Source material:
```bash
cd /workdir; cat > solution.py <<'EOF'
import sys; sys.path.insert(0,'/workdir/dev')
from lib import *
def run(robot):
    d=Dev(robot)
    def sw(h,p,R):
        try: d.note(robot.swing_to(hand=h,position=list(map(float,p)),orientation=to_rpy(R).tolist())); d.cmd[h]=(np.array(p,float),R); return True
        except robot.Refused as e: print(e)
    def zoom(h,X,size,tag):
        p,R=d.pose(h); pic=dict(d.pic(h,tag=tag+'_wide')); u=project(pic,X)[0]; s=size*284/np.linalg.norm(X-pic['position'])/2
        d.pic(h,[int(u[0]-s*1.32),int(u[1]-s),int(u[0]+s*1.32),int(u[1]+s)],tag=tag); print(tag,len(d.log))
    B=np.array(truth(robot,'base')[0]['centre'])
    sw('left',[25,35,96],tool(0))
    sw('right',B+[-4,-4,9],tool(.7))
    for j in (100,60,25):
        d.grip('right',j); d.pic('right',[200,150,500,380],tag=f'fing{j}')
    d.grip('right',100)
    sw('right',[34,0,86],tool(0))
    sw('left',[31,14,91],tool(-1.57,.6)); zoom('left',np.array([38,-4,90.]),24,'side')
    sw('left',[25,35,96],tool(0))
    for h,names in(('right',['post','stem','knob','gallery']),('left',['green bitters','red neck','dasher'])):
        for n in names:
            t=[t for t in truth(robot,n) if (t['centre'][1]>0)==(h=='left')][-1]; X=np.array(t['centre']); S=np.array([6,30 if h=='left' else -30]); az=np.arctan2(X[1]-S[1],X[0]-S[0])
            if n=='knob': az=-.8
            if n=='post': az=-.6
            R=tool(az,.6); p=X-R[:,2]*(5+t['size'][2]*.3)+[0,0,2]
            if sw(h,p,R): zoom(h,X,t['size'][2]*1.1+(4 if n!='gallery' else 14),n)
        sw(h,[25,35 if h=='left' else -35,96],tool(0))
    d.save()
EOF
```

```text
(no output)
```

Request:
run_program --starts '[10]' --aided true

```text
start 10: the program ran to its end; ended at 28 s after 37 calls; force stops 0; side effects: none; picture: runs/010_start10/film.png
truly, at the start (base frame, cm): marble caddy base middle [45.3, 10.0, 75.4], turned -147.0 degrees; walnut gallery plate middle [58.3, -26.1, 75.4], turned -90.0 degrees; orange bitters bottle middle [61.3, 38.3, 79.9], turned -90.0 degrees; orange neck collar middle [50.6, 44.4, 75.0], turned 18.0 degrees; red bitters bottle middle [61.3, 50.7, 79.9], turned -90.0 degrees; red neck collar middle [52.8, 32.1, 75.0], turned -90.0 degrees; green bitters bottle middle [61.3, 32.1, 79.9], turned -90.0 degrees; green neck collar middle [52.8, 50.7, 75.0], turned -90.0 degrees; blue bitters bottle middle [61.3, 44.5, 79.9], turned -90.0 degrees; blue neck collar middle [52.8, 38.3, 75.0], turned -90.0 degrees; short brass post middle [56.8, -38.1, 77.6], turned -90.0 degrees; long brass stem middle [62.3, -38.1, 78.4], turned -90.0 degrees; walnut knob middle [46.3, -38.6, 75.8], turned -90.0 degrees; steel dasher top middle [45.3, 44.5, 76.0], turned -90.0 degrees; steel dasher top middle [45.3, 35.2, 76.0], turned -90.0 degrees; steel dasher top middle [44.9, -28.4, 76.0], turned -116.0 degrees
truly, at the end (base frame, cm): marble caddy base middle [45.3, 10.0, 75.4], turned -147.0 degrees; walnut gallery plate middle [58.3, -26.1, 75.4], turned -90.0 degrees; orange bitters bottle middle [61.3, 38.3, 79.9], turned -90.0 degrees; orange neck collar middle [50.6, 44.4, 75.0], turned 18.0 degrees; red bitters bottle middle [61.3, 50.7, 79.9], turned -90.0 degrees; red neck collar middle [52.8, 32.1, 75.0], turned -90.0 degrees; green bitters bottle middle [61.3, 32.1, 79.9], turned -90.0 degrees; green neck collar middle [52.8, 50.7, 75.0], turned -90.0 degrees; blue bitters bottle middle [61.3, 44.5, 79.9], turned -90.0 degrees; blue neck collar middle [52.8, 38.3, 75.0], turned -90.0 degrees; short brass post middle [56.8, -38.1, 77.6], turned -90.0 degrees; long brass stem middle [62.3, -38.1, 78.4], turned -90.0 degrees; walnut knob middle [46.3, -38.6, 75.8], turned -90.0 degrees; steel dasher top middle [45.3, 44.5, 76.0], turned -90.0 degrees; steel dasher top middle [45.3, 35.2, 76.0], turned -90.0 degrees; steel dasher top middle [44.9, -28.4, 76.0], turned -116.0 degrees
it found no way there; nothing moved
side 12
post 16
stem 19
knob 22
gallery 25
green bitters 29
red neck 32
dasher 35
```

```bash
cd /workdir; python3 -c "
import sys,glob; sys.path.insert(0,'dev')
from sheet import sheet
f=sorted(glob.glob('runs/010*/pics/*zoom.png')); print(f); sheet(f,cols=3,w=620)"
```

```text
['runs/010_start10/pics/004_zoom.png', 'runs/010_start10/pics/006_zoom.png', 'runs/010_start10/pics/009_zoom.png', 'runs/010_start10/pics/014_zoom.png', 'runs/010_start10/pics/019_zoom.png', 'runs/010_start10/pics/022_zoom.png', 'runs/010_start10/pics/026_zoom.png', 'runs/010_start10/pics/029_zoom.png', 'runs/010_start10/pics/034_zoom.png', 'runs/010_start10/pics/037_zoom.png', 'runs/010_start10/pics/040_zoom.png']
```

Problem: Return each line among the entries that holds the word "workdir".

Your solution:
cd /workdir; cat > solution.py <<'EOF'
import sys; sys.path.insert(0,'/workdir/dev')
cd /workdir; python3 -c "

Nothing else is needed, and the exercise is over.